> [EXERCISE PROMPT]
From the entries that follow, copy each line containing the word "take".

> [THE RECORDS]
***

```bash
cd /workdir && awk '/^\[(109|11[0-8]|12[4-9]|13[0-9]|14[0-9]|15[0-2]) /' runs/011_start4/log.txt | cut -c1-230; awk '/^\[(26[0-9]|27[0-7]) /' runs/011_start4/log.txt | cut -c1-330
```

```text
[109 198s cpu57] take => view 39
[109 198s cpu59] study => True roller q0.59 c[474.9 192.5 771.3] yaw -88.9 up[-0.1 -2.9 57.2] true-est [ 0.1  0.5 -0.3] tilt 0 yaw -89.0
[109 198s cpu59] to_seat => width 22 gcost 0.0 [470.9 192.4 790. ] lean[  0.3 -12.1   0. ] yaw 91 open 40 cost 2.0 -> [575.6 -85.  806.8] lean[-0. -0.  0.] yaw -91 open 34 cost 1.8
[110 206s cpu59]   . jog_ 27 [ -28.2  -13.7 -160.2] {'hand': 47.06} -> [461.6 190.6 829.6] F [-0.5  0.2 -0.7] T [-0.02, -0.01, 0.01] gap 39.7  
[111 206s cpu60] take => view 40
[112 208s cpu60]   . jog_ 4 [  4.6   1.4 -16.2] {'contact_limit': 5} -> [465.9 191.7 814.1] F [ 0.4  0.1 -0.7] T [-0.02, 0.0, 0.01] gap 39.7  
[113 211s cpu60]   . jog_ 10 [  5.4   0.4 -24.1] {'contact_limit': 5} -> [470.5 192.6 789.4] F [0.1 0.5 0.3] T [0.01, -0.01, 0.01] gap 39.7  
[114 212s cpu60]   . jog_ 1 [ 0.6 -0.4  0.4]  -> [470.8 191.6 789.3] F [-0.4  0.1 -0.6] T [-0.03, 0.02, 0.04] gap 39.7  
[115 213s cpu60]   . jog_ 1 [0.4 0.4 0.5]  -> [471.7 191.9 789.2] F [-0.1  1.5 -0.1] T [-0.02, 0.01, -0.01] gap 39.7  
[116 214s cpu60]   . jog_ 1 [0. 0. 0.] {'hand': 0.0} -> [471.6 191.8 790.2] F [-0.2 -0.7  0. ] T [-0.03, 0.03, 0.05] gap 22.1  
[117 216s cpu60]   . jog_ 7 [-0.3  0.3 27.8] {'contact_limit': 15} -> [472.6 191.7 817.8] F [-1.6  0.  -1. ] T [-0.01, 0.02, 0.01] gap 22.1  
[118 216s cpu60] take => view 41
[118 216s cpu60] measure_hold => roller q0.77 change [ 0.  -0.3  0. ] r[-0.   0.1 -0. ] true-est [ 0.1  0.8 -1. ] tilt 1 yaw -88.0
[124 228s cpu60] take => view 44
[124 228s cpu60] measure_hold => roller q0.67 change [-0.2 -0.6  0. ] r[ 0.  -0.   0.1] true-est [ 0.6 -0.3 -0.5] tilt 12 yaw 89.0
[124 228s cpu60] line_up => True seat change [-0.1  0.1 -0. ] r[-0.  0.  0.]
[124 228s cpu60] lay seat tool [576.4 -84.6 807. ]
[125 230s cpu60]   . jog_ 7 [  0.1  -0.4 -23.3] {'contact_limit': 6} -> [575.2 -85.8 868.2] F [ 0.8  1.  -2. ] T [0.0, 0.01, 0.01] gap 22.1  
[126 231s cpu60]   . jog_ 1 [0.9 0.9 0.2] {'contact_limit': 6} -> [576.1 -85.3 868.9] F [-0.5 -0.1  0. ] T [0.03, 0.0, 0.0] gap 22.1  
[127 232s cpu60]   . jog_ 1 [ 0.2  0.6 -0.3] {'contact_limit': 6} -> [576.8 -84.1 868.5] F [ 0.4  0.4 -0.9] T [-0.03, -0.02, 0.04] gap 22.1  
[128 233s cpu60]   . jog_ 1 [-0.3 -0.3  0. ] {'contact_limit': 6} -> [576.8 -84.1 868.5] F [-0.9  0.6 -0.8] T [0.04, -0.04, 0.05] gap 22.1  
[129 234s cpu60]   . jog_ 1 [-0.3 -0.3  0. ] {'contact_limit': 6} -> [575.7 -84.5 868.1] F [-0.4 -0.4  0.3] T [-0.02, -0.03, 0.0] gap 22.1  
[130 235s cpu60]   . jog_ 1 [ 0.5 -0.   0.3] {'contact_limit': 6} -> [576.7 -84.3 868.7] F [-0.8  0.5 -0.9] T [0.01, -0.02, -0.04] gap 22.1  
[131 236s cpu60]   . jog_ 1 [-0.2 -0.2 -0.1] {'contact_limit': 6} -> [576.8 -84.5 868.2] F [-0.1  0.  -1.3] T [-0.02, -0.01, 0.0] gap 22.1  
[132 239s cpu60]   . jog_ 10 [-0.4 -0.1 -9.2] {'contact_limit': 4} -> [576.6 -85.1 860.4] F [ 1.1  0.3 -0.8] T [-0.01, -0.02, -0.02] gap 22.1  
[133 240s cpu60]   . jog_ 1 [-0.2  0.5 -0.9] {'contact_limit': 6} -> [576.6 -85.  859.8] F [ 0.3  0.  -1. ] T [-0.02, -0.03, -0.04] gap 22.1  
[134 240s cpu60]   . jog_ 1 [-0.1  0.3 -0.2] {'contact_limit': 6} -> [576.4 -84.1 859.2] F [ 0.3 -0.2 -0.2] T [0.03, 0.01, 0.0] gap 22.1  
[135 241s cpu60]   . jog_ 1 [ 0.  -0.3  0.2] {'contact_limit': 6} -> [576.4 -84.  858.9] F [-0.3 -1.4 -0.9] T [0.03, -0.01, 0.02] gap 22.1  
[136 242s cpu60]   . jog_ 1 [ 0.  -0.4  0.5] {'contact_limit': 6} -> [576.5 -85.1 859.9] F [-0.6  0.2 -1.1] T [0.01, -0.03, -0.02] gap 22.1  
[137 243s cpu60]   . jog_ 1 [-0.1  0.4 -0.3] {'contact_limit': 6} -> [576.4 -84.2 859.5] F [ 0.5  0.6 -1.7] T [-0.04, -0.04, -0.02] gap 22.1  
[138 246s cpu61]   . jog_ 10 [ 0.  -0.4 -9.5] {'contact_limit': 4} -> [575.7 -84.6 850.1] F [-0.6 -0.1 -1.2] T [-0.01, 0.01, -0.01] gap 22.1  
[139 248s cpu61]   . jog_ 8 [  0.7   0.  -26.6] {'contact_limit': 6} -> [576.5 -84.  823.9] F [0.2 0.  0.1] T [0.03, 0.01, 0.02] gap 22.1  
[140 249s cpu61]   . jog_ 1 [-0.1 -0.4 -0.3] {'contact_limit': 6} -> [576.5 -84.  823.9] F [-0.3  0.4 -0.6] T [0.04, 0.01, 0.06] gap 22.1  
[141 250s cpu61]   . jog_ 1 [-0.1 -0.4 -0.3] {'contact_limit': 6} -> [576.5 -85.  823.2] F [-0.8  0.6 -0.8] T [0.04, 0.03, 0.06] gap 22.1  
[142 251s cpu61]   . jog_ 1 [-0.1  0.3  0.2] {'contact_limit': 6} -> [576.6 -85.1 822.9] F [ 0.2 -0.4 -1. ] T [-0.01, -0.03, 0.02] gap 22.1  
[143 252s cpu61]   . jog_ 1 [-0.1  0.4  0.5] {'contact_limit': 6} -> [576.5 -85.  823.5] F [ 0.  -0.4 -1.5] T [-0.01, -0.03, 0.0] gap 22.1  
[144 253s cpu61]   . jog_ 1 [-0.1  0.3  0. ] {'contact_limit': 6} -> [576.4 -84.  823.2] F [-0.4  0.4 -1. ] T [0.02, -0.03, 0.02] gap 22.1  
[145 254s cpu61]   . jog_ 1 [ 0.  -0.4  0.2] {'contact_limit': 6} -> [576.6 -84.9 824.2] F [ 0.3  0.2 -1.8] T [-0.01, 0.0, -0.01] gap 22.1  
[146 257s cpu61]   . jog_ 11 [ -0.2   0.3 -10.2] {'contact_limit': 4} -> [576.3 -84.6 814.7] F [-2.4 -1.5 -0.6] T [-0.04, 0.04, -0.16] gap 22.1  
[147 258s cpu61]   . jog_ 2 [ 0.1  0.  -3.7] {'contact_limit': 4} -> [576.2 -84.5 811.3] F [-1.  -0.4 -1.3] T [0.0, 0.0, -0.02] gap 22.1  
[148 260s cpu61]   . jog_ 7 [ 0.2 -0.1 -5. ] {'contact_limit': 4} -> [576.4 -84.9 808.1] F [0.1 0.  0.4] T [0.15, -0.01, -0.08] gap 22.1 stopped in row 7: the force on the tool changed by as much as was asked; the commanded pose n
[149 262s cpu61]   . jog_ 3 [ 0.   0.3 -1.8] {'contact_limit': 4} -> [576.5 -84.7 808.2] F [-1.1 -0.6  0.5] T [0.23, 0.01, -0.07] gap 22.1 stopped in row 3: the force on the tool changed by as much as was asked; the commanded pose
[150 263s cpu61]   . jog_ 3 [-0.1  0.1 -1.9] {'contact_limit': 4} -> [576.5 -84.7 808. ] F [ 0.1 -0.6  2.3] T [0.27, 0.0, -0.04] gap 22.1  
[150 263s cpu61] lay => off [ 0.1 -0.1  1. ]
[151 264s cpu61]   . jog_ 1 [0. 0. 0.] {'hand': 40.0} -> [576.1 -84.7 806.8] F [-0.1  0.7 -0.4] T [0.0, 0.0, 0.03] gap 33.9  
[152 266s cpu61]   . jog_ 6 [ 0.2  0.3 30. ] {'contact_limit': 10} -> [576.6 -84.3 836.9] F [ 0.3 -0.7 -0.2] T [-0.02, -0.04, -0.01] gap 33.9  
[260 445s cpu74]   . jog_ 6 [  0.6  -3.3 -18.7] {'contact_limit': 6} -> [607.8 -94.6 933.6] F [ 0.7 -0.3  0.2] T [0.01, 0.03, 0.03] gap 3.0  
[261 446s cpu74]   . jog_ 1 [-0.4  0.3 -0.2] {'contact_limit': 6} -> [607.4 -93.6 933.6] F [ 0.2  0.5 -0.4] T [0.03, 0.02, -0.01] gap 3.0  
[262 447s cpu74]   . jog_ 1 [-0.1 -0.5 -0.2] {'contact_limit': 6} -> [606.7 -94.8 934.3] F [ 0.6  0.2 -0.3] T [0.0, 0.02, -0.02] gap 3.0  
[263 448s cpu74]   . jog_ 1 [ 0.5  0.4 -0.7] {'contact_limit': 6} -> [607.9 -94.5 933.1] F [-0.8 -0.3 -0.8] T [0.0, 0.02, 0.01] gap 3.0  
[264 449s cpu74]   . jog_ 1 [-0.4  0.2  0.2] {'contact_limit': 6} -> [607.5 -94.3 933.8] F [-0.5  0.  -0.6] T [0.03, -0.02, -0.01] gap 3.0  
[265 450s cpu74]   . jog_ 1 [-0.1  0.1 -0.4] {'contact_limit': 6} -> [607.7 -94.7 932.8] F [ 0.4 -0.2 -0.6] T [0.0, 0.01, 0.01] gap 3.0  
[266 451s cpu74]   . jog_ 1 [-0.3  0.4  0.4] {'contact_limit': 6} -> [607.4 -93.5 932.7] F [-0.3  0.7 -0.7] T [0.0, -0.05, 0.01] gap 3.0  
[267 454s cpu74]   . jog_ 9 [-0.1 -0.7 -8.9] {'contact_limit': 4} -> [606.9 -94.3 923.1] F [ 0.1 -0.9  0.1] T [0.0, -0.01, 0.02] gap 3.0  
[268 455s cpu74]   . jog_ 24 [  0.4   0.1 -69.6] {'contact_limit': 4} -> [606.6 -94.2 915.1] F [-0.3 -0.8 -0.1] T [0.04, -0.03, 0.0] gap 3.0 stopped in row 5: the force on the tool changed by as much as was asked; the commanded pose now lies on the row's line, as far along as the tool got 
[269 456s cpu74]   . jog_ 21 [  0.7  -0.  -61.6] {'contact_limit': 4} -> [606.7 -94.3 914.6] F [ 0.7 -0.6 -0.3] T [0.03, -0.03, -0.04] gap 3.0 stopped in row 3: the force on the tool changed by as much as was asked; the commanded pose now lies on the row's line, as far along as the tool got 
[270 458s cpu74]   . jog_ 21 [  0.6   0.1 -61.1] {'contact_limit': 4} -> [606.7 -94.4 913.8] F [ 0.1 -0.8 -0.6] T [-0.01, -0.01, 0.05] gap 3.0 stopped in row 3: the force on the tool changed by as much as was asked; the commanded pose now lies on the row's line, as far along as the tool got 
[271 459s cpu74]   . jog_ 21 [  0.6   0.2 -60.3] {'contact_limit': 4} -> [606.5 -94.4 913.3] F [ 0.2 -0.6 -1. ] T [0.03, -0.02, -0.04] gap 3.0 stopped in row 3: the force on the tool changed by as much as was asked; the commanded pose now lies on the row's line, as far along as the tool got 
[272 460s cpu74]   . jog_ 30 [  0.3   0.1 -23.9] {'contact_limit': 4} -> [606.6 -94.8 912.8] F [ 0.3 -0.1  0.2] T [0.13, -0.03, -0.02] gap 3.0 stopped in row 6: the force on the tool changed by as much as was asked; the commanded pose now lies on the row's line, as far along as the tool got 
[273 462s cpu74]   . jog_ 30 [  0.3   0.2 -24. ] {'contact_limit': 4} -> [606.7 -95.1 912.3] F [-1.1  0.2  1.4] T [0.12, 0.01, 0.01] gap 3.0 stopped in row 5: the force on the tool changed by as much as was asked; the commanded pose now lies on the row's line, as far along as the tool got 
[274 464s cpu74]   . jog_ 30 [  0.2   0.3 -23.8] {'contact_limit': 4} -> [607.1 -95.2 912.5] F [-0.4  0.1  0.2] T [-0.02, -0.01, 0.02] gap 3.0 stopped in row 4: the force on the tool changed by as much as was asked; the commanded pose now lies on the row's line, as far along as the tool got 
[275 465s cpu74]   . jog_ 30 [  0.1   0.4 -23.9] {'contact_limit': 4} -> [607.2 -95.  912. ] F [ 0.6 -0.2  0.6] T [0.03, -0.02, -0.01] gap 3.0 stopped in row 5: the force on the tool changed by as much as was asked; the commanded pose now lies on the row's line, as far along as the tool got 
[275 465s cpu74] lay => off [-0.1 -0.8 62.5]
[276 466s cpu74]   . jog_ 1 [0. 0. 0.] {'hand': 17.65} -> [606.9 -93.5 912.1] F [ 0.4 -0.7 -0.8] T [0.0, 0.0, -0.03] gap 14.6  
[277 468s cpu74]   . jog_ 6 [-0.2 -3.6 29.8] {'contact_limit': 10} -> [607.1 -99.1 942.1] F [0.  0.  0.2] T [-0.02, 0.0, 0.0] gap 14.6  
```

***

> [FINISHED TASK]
[109 198s cpu57] take => view 39
[111 206s cpu60] take => view 40
[118 216s cpu60] take => view 41
[124 228s cpu60] take => view 44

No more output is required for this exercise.